This is what doomed the Mercedes A car in its early days.

A car journalist drove his just-released-to-the-public A in such a brusque way, that the car performed a nice salto mortale. This happened at a press meeting where Mercedes presented its new baby, so pictures of the damaged car appeared everywhere. It was a fiasco.

The press man claimed to be conducting an "eland test". That is, driving pretty fast and then immediately make a fast turn, as if avoiding an eland (better known as moose) crossing the road.

Too bad they didn't have actual shoots of the salto itself. That's also what a couple of German press people thought, and without hesitating they tried to produce a fake salto. They made their A deliberately unstable by using tyres of different diameter, and went for a ride on an airport track, which has more friction than your usual road. They didn't get their salto, but it was real close. And, most importantly, they had sensational pictures of the event, and their tabloid fared pretty well with that. Until someone found out the truth, that is.
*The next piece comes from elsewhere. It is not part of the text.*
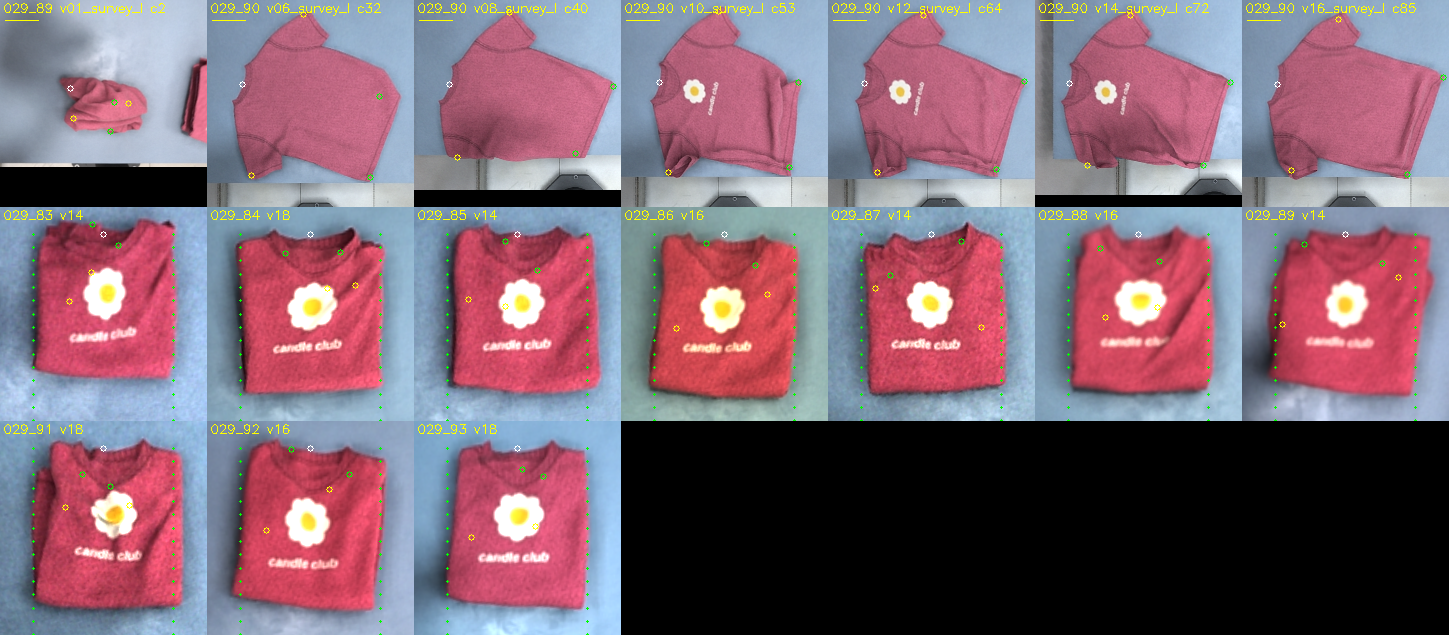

All the poor A's went back to Mercedes. The brand-with-the-star took severe measures, installing new wider tyres and an ESP on every one of the thousands of already sold As. It cost them a thing or two, but in the end it saved the ass of the A, which is now a pretty popular car in Europe.

Due to all the fuss about the Mercedes A eland test, other car makers got very frightened. That's why you won't likely see a European car being released if it can not stand an eland test at the speed at which the original A failed. For example, it is rumored that the release of the Peugeot 607 car was delayed by as much as 6 months because the original prototype failed an eland test.

Now. Unless you live in the USA or in Canada, There should be no eland / moose on your local road, so probably they meant a deer - the kind which you might get a chance to crash against when Santa is about. Sort of like that crazy driver in Wacky Wheels (/msg me his name!), who knows.

Car maker Saab performs another kind of eland tests to see how good their cars withstand a crash with such a (not an eland) crossing the road. These sporty animals are pretty heavy and they jump pretty high, so when they hit you, you are in a lot of trouble. Unless you drive a Saab, of course.